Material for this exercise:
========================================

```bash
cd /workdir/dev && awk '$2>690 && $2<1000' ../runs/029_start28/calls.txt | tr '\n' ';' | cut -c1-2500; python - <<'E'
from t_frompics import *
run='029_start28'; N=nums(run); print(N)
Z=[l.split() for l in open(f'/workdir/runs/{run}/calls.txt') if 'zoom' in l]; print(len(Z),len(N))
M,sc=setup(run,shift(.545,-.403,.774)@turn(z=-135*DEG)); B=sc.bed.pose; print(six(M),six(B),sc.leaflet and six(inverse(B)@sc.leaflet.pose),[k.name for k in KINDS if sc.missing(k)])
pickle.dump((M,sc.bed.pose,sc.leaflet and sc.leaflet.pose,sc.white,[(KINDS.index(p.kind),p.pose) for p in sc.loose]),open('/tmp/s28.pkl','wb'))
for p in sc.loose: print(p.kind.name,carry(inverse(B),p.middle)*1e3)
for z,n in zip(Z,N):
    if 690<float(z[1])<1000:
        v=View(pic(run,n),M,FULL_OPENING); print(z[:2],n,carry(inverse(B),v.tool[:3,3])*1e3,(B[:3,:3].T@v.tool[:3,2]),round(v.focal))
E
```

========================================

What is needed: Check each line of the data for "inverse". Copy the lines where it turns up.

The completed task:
M,sc=setup(run,shift(.545,-.403,.774)@turn(z=-135*DEG)); B=sc.bed.pose; print(six(M),six(B),sc.leaflet and six(inverse(B)@sc.leaflet.pose),[k.name for k in KINDS if sc.missing(k)])
for p in sc.loose: print(p.kind.name,carry(inverse(B),p.middle)*1e3)
        v=View(pic(run,n),M,FULL_OPENING); print(z[:2],n,carry(inverse(B),v.tool[:3,3])*1e3,(B[:3,:3].T@v.tool[:3,2]),round(v.focal))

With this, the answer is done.